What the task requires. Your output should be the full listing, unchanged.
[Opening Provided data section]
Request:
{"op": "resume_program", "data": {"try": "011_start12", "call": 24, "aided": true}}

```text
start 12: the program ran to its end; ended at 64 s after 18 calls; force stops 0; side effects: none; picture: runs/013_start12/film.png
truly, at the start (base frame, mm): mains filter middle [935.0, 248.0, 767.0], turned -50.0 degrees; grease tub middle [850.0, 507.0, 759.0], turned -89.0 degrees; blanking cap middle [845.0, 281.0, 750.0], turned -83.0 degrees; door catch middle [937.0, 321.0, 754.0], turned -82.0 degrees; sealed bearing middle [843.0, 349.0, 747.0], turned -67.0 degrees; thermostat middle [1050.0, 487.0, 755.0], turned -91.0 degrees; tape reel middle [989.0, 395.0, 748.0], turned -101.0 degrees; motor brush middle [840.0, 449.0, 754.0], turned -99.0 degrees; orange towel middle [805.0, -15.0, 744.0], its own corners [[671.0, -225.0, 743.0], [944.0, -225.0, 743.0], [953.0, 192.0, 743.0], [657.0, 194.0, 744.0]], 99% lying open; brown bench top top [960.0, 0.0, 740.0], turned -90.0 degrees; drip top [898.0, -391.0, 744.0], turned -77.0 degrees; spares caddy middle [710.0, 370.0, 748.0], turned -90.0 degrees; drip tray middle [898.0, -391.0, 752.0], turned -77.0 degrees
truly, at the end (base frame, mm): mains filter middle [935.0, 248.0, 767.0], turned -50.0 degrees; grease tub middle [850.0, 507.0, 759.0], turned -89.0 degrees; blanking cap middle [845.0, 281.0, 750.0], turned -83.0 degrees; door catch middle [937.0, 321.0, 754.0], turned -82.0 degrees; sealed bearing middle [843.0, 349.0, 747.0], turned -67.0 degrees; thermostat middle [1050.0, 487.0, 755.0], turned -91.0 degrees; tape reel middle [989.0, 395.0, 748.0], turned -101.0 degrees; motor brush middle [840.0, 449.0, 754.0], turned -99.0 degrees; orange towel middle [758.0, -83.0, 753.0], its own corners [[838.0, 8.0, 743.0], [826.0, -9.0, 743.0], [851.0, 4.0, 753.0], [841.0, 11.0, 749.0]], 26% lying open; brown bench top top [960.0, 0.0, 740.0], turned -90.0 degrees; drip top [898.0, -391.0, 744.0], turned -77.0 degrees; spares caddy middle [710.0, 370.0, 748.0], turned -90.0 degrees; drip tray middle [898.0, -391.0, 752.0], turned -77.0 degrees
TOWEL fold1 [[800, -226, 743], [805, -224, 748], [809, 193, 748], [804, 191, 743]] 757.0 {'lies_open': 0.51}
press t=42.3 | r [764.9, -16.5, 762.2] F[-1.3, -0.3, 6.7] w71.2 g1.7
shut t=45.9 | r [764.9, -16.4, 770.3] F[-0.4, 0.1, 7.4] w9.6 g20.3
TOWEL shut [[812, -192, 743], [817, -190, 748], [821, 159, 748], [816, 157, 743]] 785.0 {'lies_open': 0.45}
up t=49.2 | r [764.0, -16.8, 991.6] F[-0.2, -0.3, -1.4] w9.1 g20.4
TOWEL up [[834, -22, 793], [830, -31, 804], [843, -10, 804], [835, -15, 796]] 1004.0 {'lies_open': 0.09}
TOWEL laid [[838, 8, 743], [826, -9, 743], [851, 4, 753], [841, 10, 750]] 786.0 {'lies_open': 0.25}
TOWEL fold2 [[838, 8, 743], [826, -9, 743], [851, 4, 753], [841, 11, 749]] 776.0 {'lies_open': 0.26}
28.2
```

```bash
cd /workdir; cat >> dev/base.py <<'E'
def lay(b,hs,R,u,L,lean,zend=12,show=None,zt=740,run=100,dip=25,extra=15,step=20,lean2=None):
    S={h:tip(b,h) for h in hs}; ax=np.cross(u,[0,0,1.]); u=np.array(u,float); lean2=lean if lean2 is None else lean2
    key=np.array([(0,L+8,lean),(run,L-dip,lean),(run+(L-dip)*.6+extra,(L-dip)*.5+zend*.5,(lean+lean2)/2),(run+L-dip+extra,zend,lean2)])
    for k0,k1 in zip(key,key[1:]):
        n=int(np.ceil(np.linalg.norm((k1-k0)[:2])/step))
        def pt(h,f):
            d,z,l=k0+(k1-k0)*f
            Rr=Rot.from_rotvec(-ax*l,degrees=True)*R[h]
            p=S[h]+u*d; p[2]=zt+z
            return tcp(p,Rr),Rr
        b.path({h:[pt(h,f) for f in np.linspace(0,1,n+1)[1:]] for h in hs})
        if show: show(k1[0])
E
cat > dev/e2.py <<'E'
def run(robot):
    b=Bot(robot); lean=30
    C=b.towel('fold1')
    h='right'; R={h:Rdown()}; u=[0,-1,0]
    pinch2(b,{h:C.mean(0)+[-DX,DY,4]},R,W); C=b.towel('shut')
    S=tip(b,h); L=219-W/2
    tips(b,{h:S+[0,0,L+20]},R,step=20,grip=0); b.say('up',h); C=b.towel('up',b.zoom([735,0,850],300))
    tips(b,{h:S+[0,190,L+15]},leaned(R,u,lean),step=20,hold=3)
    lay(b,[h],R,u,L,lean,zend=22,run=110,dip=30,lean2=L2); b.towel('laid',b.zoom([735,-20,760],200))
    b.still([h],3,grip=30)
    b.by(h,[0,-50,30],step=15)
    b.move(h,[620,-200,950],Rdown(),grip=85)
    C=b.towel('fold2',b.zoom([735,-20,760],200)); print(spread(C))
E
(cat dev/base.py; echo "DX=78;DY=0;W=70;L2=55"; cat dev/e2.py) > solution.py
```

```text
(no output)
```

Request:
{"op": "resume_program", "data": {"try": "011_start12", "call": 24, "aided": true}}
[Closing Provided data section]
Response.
Request:
{"op": "resume_program", "data": {"try": "011_start12", "call": 24, "aided": true}}

```text
start 12: the program ran to its end; ended at 64 s after 18 calls; force stops 0; side effects: none; picture: runs/013_start12/film.png
truly, at the start (base frame, mm): mains filter middle [935.0, 248.0, 767.0], turned -50.0 degrees; grease tub middle [850.0, 507.0, 759.0], turned -89.0 degrees; blanking cap middle [845.0, 281.0, 750.0], turned -83.0 degrees; door catch middle [937.0, 321.0, 754.0], turned -82.0 degrees; sealed bearing middle [843.0, 349.0, 747.0], turned -67.0 degrees; thermostat middle [1050.0, 487.0, 755.0], turned -91.0 degrees; tape reel middle [989.0, 395.0, 748.0], turned -101.0 degrees; motor brush middle [840.0, 449.0, 754.0], turned -99.0 degrees; orange towel middle [805.0, -15.0, 744.0], its own corners [[671.0, -225.0, 743.0], [944.0, -225.0, 743.0], [953.0, 192.0, 743.0], [657.0, 194.0, 744.0]], 99% lying open; brown bench top top [960.0, 0.0, 740.0], turned -90.0 degrees; drip top [898.0, -391.0, 744.0], turned -77.0 degrees; spares caddy middle [710.0, 370.0, 748.0], turned -90.0 degrees; drip tray middle [898.0, -391.0, 752.0], turned -77.0 degrees
truly, at the end (base frame, mm): mains filter middle [935.0, 248.0, 767.0], turned -50.0 degrees; grease tub middle [850.0, 507.0, 759.0], turned -89.0 degrees; blanking cap middle [845.0, 281.0, 750.0], turned -83.0 degrees; door catch middle [937.0, 321.0, 754.0], turned -82.0 degrees; sealed bearing middle [843.0, 349.0, 747.0], turned -67.0 degrees; thermostat middle [1050.0, 487.0, 755.0], turned -91.0 degrees; tape reel middle [989.0, 395.0, 748.0], turned -101.0 degrees; motor brush middle [840.0, 449.0, 754.0], turned -99.0 degrees; orange towel middle [758.0, -83.0, 753.0], its own corners [[838.0, 8.0, 743.0], [826.0, -9.0, 743.0], [851.0, 4.0, 753.0], [841.0, 11.0, 749.0]], 26% lying open; brown bench top top [960.0, 0.0, 740.0], turned -90.0 degrees; drip top [898.0, -391.0, 744.0], turned -77.0 degrees; spares caddy middle [710.0, 370.0, 748.0], turned -90.0 degrees; drip tray middle [898.0, -391.0, 752.0], turned -77.0 degrees
TOWEL fold1 [[800, -226, 743], [805, -224, 748], [809, 193, 748], [804, 191, 743]] 757.0 {'lies_open': 0.51}
press t=42.3 | r [764.9, -16.5, 762.2] F[-1.3, -0.3, 6.7] w71.2 g1.7
shut t=45.9 | r [764.9, -16.4, 770.3] F[-0.4, 0.1, 7.4] w9.6 g20.3
TOWEL shut [[812, -192, 743], [817, -190, 748], [821, 159, 748], [816, 157, 743]] 785.0 {'lies_open': 0.45}
up t=49.2 | r [764.0, -16.8, 991.6] F[-0.2, -0.3, -1.4] w9.1 g20.4
TOWEL up [[834, -22, 793], [830, -31, 804], [843, -10, 804], [835, -15, 796]] 1004.0 {'lies_open': 0.09}
TOWEL laid [[838, 8, 743], [826, -9, 743], [851, 4, 753], [841, 10, 750]] 786.0 {'lies_open': 0.25}
TOWEL fold2 [[838, 8, 743], [826, -9, 743], [851, 4, 753], [841, 11, 749]] 776.0 {'lies_open': 0.26}
28.2
```

```bash
cd /workdir; cat >> dev/base.py <<'E'
def lay(b,hs,R,u,L,lean,zend=12,show=None,zt=740,run=100,dip=25,extra=15,step=20,lean2=None):
    S={h:tip(b,h) for h in hs}; ax=np.cross(u,[0,0,1.]); u=np.array(u,float); lean2=lean if lean2 is None else lean2
    key=np.array([(0,L+8,lean),(run,L-dip,lean),(run+(L-dip)*.6+extra,(L-dip)*.5+zend*.5,(lean+lean2)/2),(run+L-dip+extra,zend,lean2)])
    for k0,k1 in zip(key,key[1:]):
        n=int(np.ceil(np.linalg.norm((k1-k0)[:2])/step))
        def pt(h,f):
            d,z,l=k0+(k1-k0)*f
            Rr=Rot.from_rotvec(-ax*l,degrees=True)*R[h]
            p=S[h]+u*d; p[2]=zt+z
            return tcp(p,Rr),Rr
        b.path({h:[pt(h,f) for f in np.linspace(0,1,n+1)[1:]] for h in hs})
        if show: show(k1[0])
E
cat > dev/e2.py <<'E'
def run(robot):
    b=Bot(robot); lean=30
    C=b.towel('fold1')
    h='right'; R={h:Rdown()}; u=[0,-1,0]
    pinch2(b,{h:C.mean(0)+[-DX,DY,4]},R,W); C=b.towel('shut')
    S=tip(b,h); L=219-W/2
    tips(b,{h:S+[0,0,L+20]},R,step=20,grip=0); b.say('up',h); C=b.towel('up',b.zoom([735,0,850],300))
    tips(b,{h:S+[0,190,L+15]},leaned(R,u,lean),step=20,hold=3)
    lay(b,[h],R,u,L,lean,zend=22,run=110,dip=30,lean2=L2); b.towel('laid',b.zoom([735,-20,760],200))
    b.still([h],3,grip=30)
    b.by(h,[0,-50,30],step=15)
    b.move(h,[620,-200,950],Rdown(),grip=85)
    C=b.towel('fold2',b.zoom([735,-20,760],200)); print(spread(C))
E
(cat dev/base.py; echo "DX=78;DY=0;W=70;L2=55"; cat dev/e2.py) > solution.py
```

```text
(no output)
```

Request:
{"op": "resume_program", "data": {"try": "011_start12", "call": 24, "aided": true}}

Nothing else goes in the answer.